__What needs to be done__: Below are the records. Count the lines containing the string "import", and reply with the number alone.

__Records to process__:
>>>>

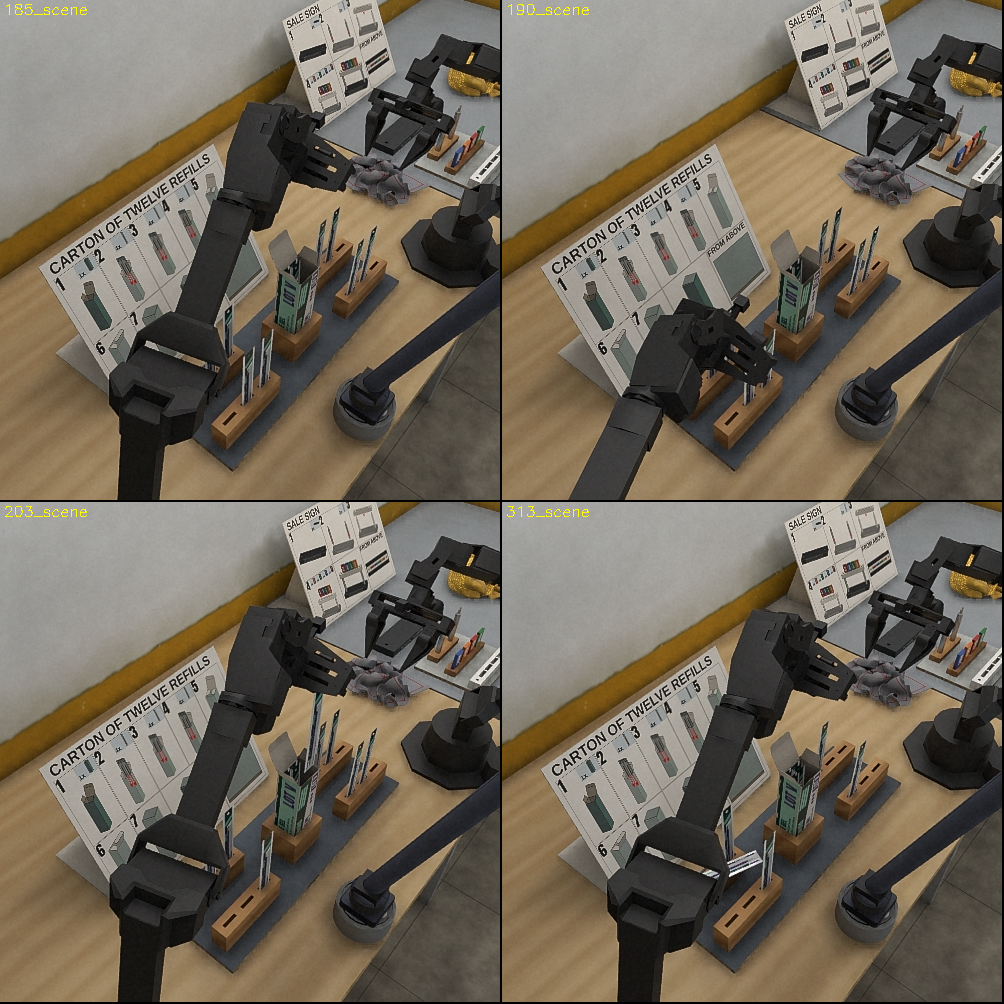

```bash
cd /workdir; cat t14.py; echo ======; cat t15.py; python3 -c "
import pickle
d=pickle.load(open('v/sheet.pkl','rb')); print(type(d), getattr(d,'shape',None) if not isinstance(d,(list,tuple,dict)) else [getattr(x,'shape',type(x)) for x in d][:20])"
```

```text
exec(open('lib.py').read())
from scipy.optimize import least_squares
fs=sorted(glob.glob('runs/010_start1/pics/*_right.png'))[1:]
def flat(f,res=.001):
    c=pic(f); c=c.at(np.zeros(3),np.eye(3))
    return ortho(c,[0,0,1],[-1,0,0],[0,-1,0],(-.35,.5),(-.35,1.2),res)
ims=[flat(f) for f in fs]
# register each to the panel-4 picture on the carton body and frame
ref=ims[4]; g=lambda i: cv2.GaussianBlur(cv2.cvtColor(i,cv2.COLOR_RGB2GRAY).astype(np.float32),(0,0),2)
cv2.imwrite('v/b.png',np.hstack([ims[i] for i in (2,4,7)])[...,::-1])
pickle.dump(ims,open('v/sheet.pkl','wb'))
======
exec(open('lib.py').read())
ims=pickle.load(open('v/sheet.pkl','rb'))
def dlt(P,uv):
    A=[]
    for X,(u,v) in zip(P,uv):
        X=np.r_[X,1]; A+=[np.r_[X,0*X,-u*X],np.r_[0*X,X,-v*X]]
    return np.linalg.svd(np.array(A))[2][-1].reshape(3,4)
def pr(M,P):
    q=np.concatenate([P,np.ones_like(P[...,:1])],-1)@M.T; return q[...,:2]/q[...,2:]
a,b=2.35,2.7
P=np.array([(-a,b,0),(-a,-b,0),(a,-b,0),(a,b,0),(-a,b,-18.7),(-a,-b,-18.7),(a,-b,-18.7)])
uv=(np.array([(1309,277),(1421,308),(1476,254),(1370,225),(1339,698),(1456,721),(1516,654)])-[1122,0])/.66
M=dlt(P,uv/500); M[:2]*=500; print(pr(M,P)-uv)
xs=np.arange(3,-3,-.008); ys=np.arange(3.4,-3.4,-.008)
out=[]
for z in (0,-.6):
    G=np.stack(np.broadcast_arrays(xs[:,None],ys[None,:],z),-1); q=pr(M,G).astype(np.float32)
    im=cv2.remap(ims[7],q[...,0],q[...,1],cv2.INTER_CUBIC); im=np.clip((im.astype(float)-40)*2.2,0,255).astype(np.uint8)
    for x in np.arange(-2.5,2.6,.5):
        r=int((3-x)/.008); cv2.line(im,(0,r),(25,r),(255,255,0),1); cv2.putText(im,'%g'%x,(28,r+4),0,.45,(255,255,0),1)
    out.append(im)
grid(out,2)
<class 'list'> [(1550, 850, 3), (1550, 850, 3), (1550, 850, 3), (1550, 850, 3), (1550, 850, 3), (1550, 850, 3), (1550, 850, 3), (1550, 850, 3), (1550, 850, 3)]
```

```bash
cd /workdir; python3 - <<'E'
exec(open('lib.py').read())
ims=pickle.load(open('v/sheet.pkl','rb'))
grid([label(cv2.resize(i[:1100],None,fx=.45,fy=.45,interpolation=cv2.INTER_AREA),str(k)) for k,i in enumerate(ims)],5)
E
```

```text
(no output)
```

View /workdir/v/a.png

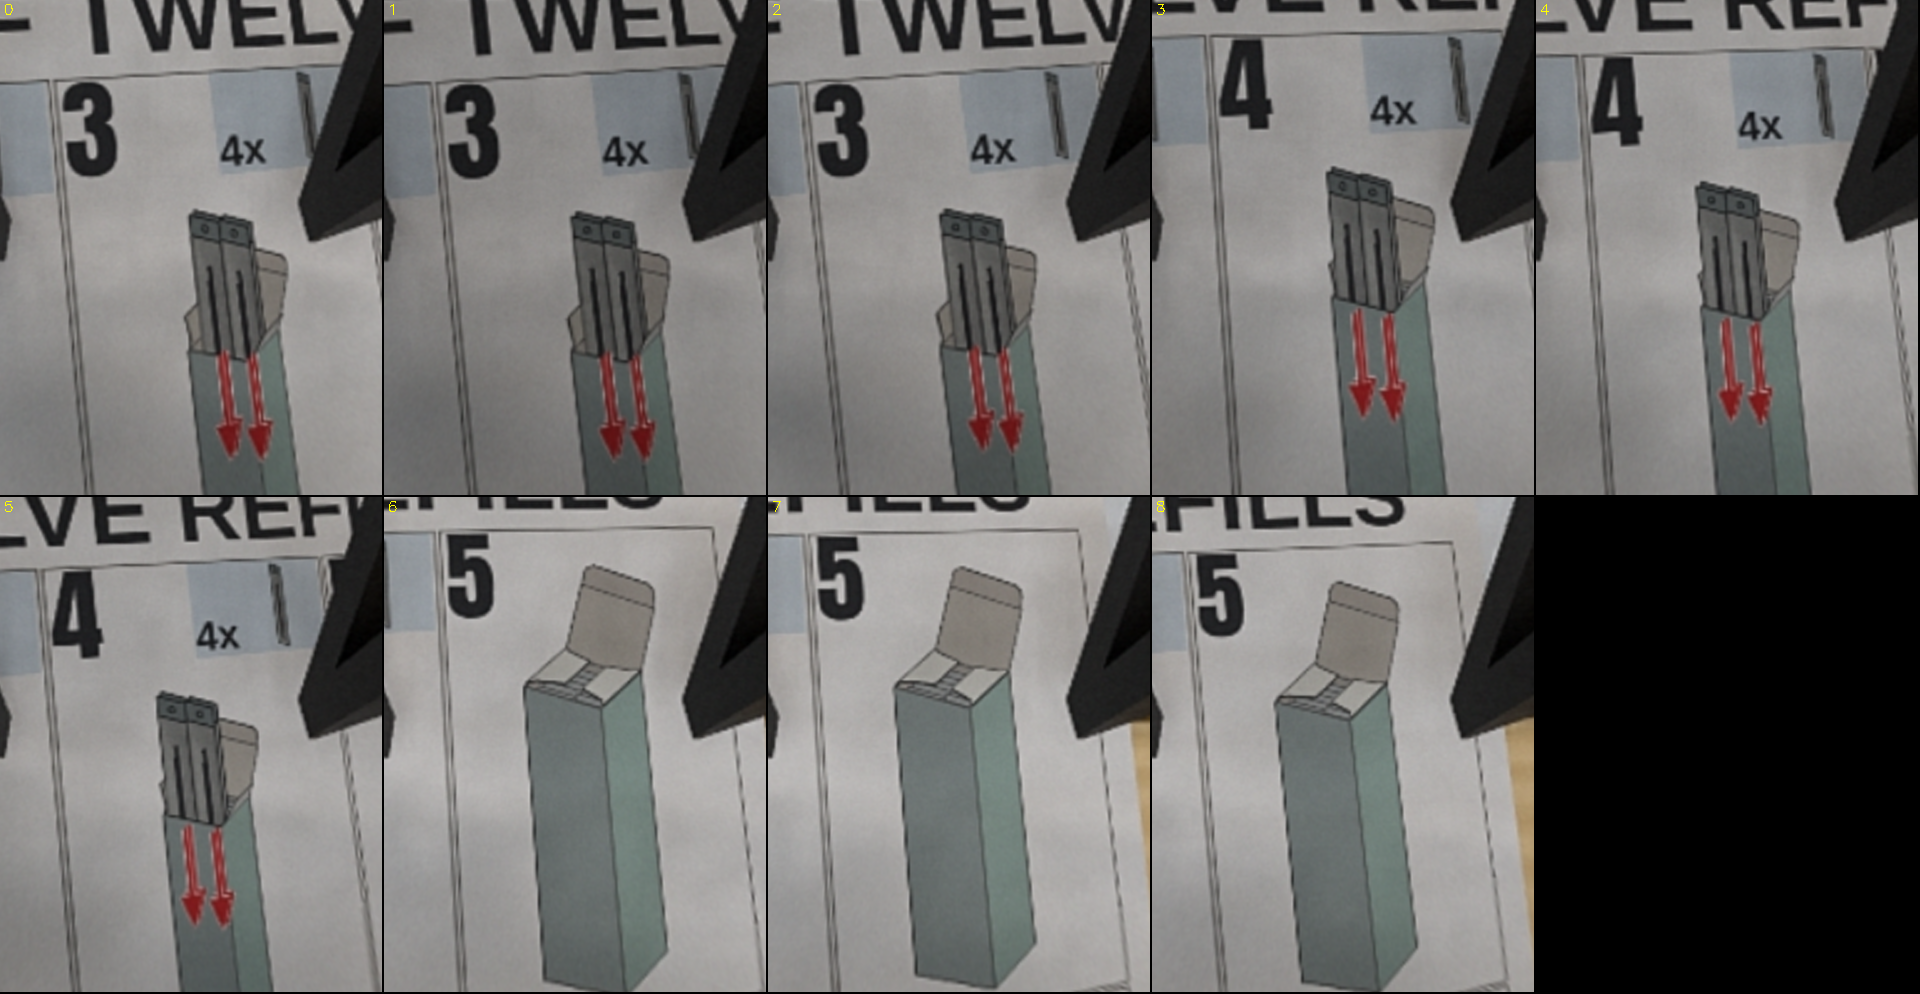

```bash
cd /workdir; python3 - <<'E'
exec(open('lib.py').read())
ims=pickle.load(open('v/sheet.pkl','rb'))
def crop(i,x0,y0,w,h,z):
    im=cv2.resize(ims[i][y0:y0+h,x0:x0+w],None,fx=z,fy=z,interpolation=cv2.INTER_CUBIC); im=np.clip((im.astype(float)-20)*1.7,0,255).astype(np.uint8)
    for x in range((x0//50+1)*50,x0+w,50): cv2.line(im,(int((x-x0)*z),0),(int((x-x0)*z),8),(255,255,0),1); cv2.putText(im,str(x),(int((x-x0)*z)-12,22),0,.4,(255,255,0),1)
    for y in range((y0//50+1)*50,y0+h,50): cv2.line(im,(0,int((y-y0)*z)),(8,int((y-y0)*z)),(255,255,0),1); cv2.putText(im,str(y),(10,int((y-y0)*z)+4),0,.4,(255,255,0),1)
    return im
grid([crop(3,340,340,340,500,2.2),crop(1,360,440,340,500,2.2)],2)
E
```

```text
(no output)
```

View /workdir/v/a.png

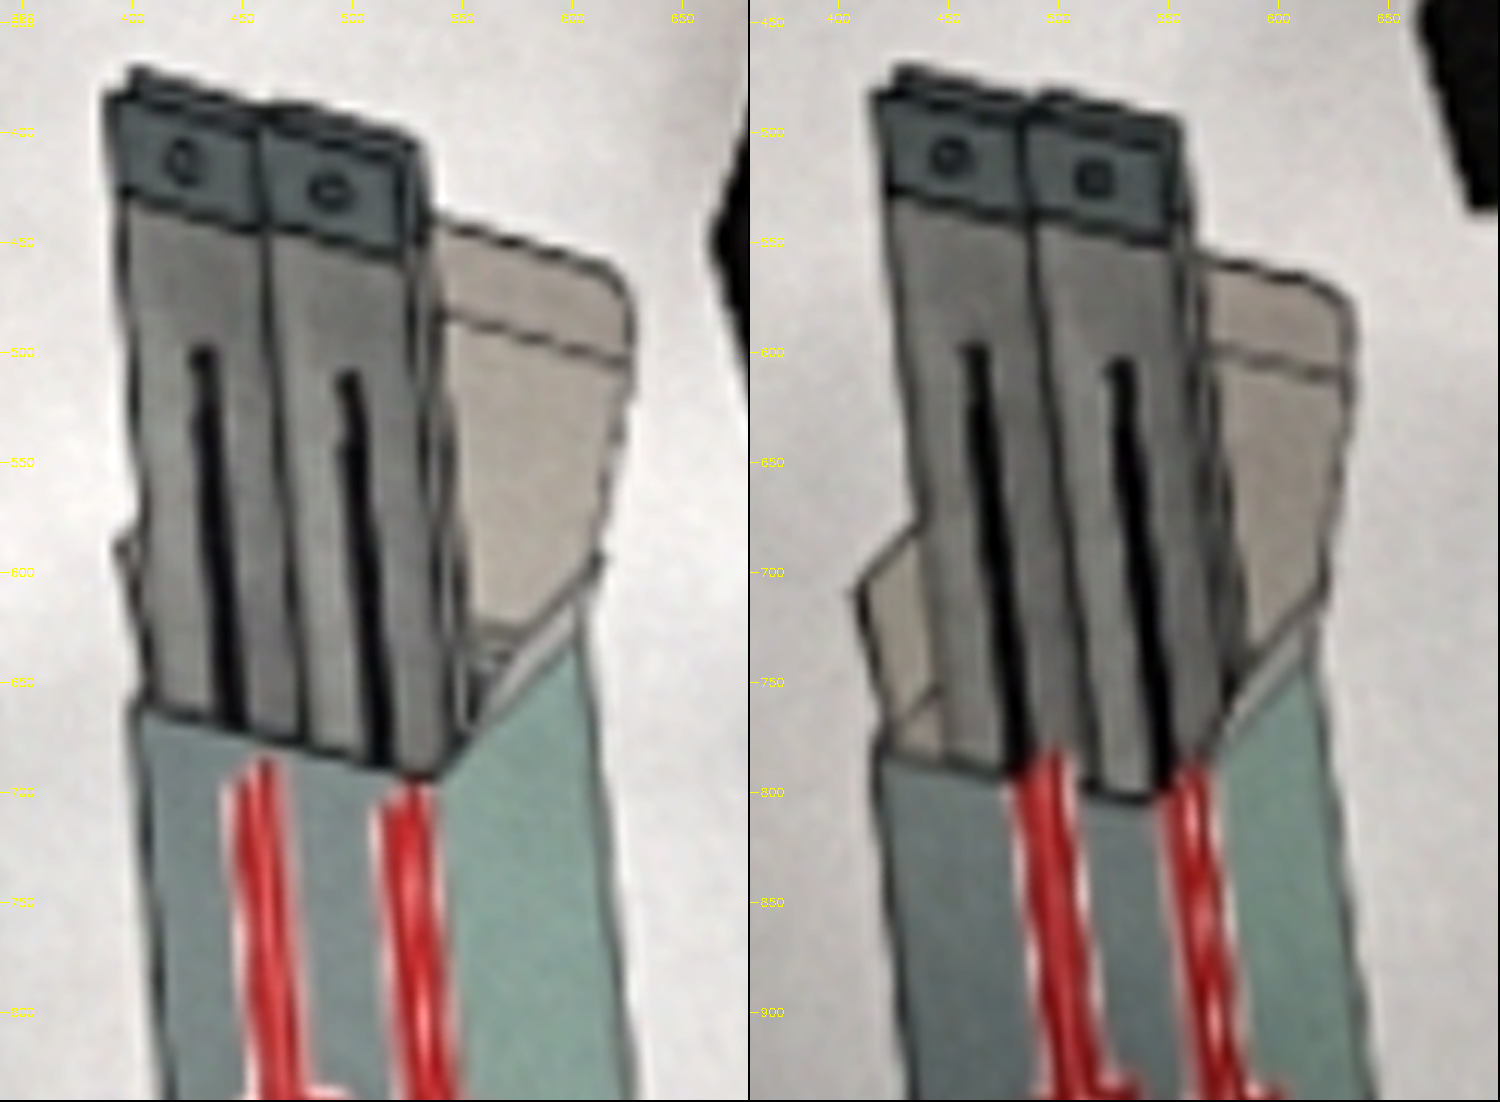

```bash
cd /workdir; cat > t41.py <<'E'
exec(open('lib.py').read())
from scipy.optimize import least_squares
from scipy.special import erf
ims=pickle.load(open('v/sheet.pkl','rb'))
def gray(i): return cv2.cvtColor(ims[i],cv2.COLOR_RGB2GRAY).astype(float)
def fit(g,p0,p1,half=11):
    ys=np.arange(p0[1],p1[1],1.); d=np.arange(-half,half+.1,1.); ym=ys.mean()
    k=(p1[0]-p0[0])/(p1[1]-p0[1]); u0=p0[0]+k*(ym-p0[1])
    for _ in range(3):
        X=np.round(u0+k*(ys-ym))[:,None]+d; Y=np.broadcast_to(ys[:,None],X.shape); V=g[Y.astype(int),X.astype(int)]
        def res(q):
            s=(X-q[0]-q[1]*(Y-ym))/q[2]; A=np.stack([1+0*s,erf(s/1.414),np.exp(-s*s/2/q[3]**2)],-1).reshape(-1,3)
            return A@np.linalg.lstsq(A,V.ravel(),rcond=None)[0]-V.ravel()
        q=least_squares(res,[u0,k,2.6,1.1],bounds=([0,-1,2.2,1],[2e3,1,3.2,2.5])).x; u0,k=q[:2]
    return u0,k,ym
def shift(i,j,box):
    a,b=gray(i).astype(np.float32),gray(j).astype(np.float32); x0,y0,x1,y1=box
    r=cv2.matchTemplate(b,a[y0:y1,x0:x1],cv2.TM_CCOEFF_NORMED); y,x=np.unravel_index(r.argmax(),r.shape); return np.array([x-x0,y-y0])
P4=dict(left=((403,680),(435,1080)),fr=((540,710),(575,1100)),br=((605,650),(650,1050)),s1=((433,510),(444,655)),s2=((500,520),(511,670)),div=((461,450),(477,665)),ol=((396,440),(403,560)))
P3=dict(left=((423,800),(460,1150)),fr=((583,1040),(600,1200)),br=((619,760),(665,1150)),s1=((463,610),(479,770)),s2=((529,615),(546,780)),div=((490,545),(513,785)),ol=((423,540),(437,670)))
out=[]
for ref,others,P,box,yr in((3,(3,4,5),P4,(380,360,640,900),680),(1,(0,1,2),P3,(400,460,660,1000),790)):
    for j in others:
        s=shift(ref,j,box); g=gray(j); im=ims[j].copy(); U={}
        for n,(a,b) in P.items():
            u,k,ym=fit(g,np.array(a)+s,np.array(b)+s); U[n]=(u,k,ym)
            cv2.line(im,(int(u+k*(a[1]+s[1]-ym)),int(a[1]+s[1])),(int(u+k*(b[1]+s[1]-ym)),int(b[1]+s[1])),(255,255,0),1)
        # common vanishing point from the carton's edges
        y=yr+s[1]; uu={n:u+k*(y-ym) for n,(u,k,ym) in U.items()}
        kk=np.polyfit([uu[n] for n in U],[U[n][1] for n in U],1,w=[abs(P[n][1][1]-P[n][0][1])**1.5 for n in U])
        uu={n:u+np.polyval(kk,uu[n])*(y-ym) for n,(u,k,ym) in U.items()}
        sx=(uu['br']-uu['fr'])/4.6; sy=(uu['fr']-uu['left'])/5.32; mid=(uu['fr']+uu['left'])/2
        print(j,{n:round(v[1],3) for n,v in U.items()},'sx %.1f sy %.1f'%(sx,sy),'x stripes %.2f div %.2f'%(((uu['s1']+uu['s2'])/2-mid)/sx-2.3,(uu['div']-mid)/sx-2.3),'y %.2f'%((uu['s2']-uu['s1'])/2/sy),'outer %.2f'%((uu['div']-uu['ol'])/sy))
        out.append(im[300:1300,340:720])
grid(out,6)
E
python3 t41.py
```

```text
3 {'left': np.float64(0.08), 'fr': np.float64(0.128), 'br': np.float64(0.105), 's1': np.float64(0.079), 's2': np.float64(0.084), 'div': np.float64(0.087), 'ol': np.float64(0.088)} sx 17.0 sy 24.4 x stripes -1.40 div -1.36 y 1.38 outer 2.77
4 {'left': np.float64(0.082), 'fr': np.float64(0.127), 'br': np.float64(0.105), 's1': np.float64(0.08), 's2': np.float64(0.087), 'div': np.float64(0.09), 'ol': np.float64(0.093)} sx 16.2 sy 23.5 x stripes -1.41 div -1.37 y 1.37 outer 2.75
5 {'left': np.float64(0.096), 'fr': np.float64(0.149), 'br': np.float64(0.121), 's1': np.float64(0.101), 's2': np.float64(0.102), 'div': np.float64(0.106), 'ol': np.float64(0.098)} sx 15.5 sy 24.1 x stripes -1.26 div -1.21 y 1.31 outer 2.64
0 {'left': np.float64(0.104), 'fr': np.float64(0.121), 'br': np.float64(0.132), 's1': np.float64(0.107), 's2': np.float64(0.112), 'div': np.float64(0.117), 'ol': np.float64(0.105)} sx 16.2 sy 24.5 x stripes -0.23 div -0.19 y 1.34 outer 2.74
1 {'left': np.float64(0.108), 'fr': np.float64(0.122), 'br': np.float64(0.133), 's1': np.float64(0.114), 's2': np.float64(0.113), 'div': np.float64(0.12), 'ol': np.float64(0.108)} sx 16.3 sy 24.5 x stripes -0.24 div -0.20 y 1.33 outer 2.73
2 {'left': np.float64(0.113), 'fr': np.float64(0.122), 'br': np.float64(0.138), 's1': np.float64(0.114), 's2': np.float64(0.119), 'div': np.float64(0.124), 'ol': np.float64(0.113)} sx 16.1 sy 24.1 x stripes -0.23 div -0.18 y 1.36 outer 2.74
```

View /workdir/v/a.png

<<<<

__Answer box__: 4